B. H. : L’espace m’indique une manière de travailler. Sans les parois de verre, je n’aurais pas fait Untitled (Lines). En même temps, je n’aurais aucun scrupule à le faire ailleurs, c’est là que le dessin se détache du lieu. Dans mon travail, je ne parle pas d’architecture. Il s’agit à la fois de ne pas oublier où le dessin se présente – comme lorsque je fais un très long trait sur un grand mur –, et de ne pas le limiter non plus au lieu lui-même. L’inscription du dessin dans le lieu d’exposition me permet de repousser les limites de l’œuvre, de provoquer de nouvelles perspectives.  

J. N. : Abordons ton travail par son aspect esthétique. Tu parles de répertoires de gestes et du kitsch qui en découle parfois, puisqu’il n’y a pas de choix ni dans les matériaux, ni presque dans le geste.

B. H. : Il y a tout de même un choix au préalable. Pour en revenir à la méthode dodécaphonique, je choisis une gamme d’outils et une gamme de couleurs. Ensuite c’est leur ordre d’utilisation qui n’est choisi qu’une seule fois, avant le dessin. Une fois que le travail est terminé, il y a quand même une forme qui reste, que je décide. Je ne veux pas non plus regarder le processus et oublier la forme. Si je dis qu’il n’y a pas de composition, c’est qu’au moment de la réalisation, je n’y pense pas. Lorsque je termine ce processus-là, il y a parfois un deuxième geste qui est complètement hétérogène par rapport à celui de dessiner : c’est par exemple l’aplat de sérigraphie (2) ou le trait de peinture en spray (3). Il en va de même pour l’encadrement.

J. N. : Dans tes dessins, et je pense à ta dernière exposition La Perspective cavalière – Im Blick der Herrenreiter à Stuttgart, il y a des superpositions de couleurs étonnantes et assez difficiles à regarder du point de vue d’une harmonie de forme et de couleur. Tu m’as expliqué que la couleur des traits que tu réalises à la bombe est parfois choisie en fonction de son nom. Il y a un choix esthétique en dehors du dessin, et qui pourtant le guide.

B. H. : « Produire un monde minutieux et immense », cette phrase n’est pas de moi, mais pourrait qualifier ce que je cherche à faire. J. Emil Sennewald évoque le caractère « idiosyncratique » de mes pièces dans le texte paru dans le livre de dessin publié à l’occasion de cette exposition.
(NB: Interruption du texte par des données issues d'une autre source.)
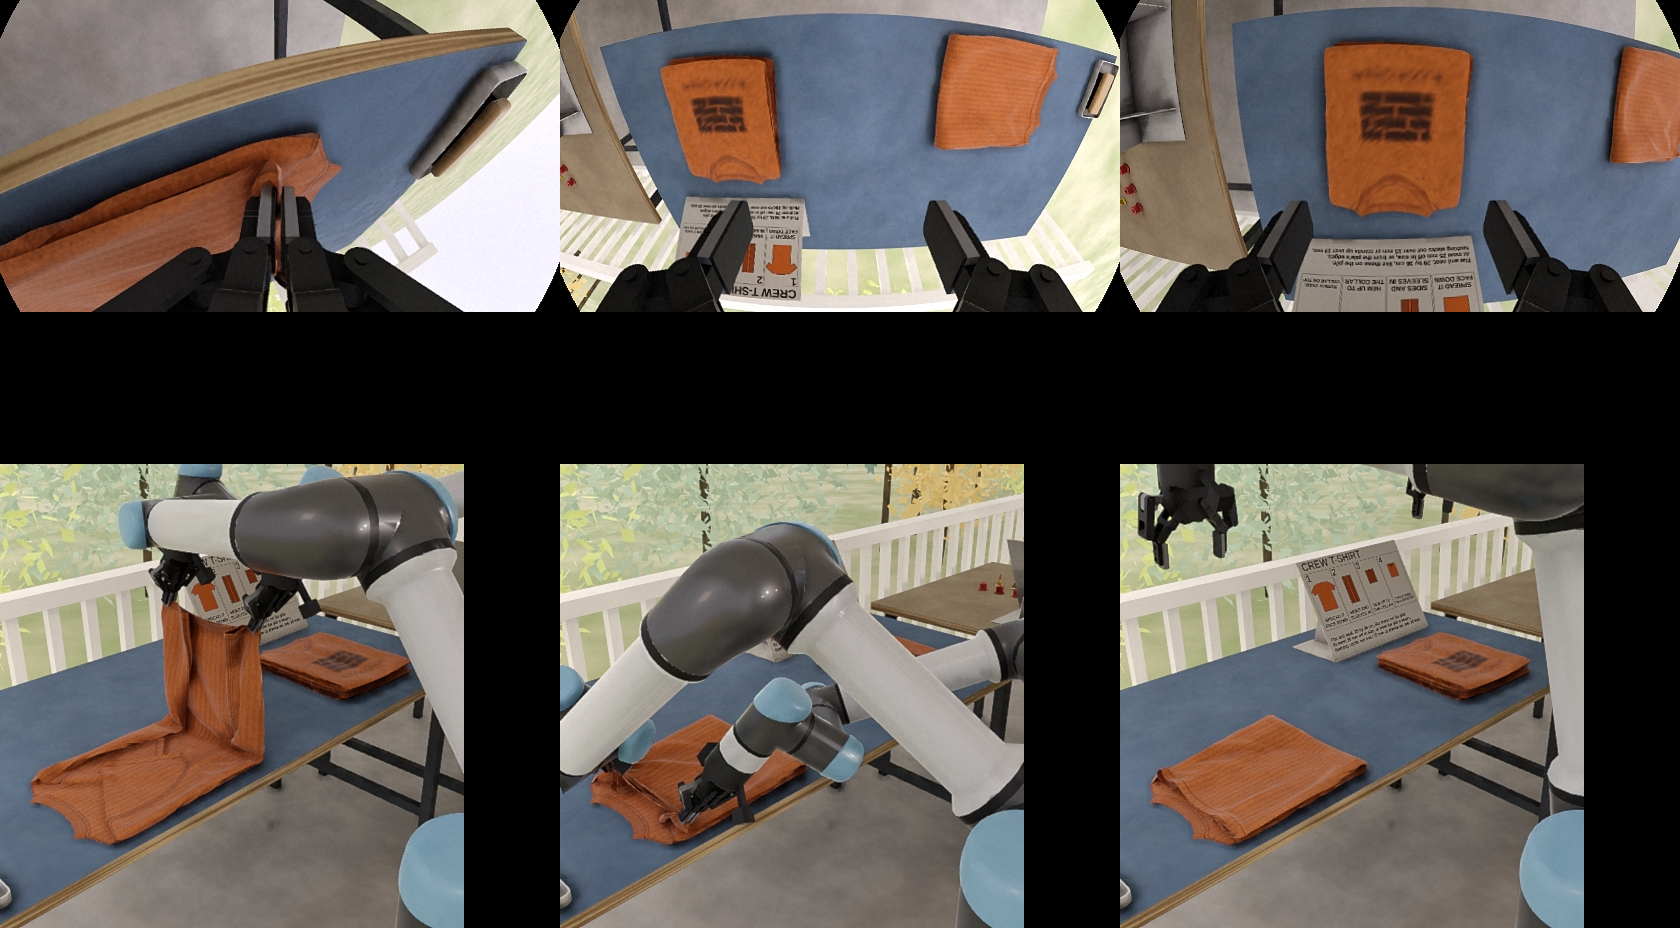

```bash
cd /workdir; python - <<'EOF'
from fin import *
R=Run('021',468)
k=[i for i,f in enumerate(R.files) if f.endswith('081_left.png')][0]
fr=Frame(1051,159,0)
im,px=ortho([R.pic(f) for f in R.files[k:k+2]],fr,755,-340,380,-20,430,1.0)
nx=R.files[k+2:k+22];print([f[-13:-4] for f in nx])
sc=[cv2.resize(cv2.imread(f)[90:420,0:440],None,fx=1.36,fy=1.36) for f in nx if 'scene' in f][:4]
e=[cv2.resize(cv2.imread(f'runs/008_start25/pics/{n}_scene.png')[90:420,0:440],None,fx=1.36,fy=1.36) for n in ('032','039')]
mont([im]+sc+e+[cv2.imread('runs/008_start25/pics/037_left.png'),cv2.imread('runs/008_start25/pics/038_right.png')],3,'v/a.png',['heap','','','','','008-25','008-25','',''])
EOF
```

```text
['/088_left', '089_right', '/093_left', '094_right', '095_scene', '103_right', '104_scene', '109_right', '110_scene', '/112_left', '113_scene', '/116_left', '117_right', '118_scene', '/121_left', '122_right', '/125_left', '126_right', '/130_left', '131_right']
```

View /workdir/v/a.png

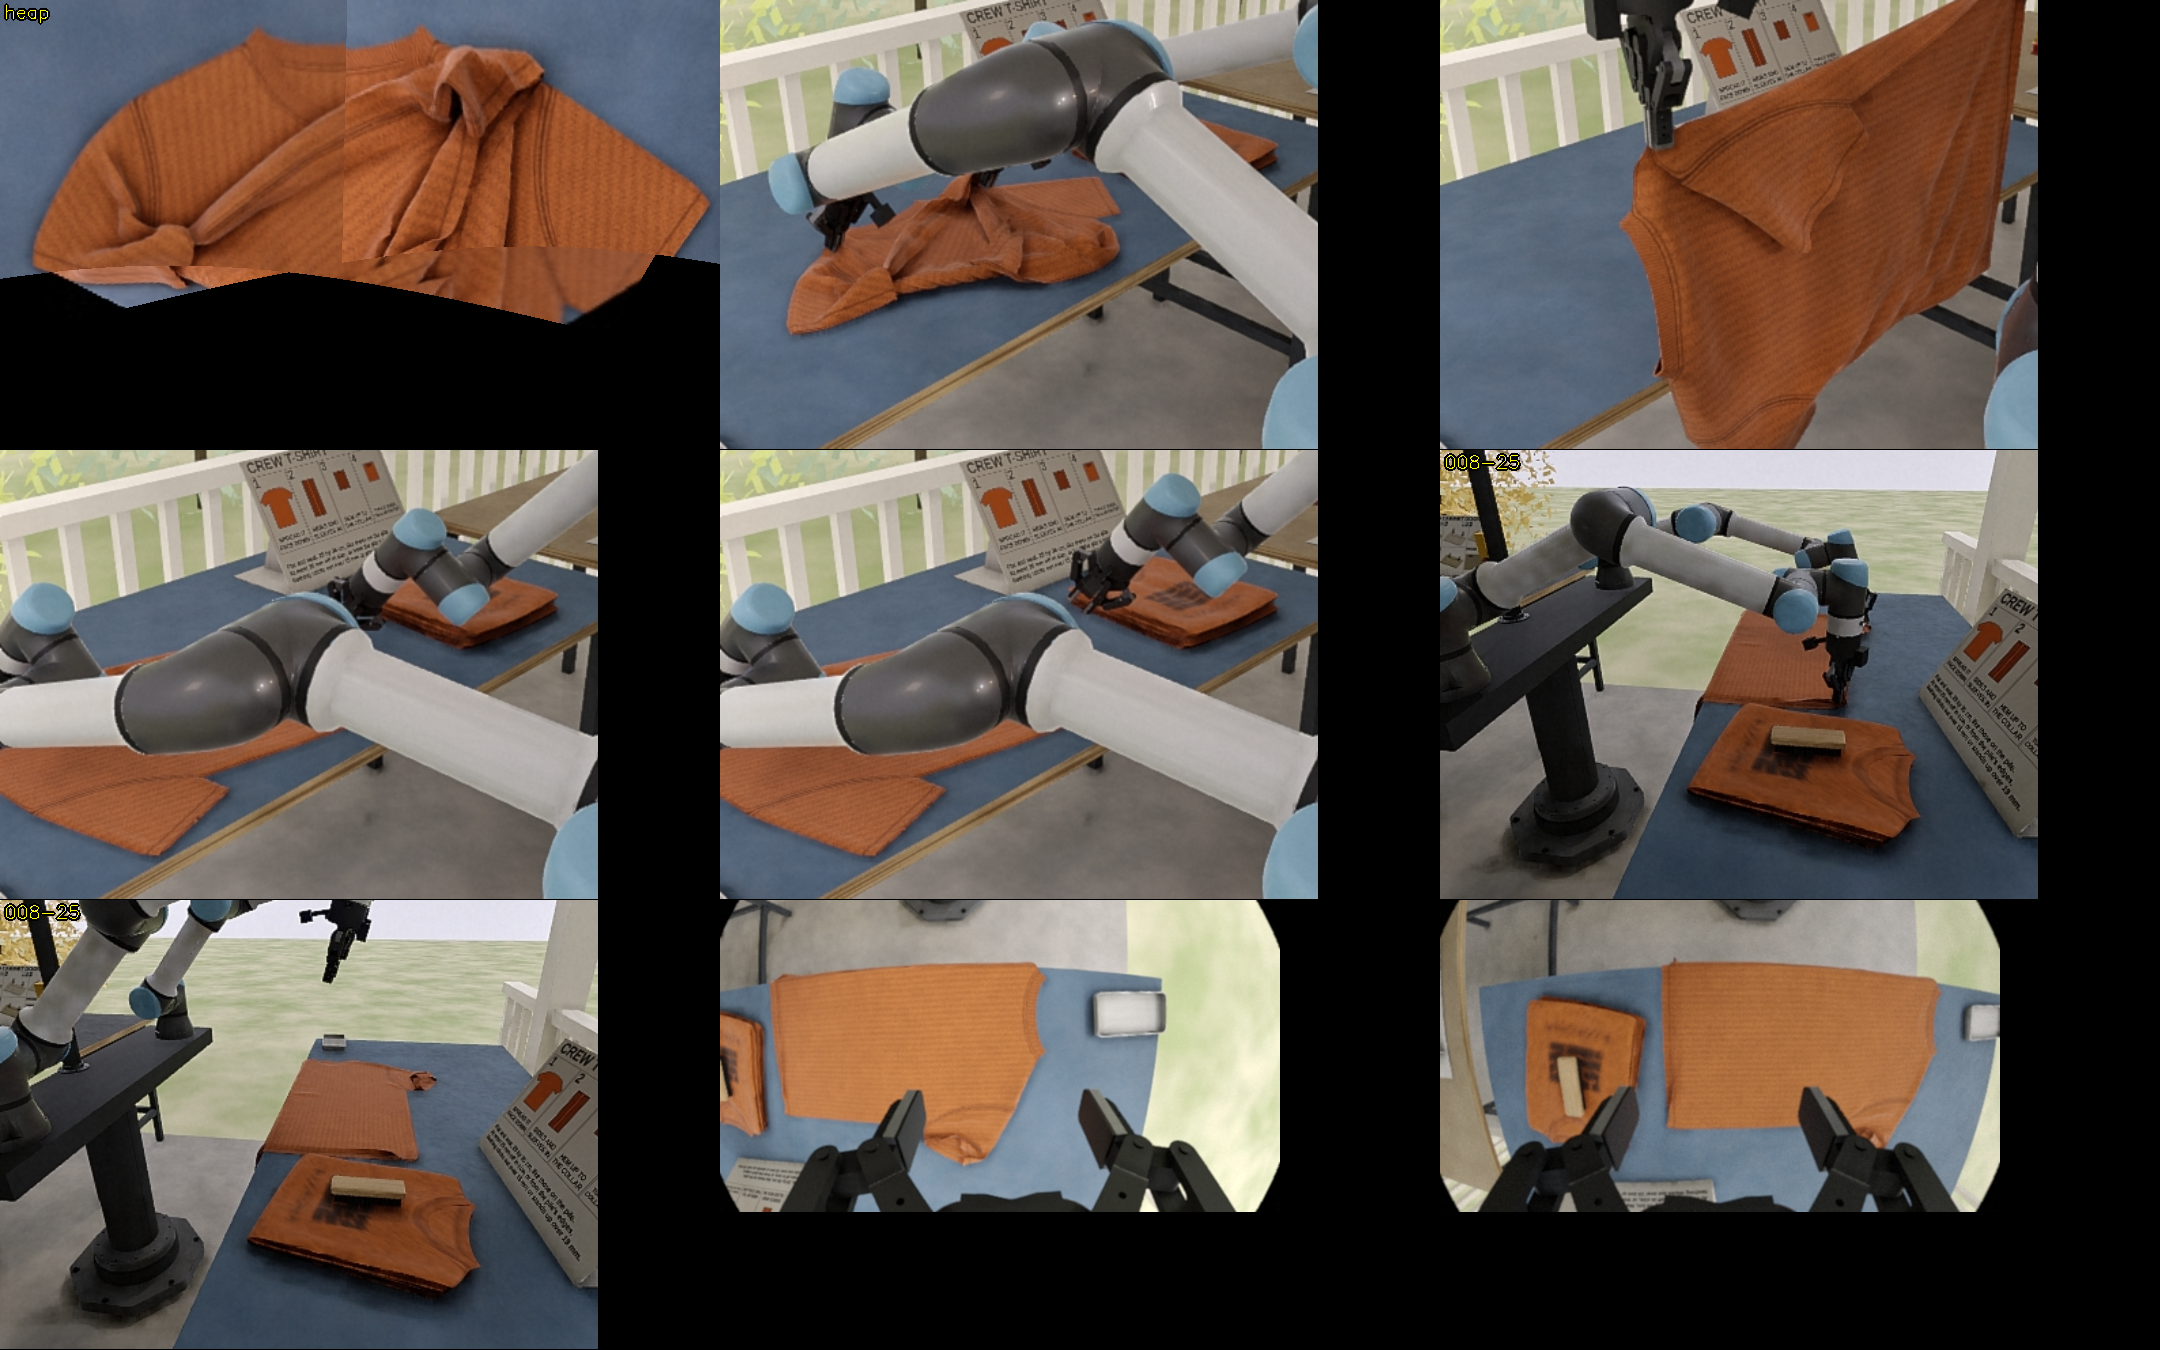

Je ne parle jamais ni d’abstraction, ni de figuration. Je cherche quelque chose d’en-deçà, quelque chose d’aussi abstrait que figuratif, c’est comme le vol des oiseaux dans Lautréamont, il faut que ça tourne en permanence. Le régime est sans fin, comme la spirale ou la ligne. Ce monde minutieux et immense, ne peut pas se limiter aux choses que j’aime. J’ai même envie de choisir ce que je n’ai pas envie de choisir.

 



 

1 La musique dodécaphonique, mise au point par Arnold Schönberg (1874-1951), obéi à un système de composition basé sur les douze sons de la gamme chromatique, et non pas sur l’ordre tonal. Dans la série dodécaphonique, chacun des douze sons doit être entendu,
dans une succession où aucun ne doit être répété (NdlÉ)
2 Les bandes noires des Study for a Wall Drawing (NdlA).
3 Le trait noir des dessins Cavalier #1 et Cavalier #2 (NdlA).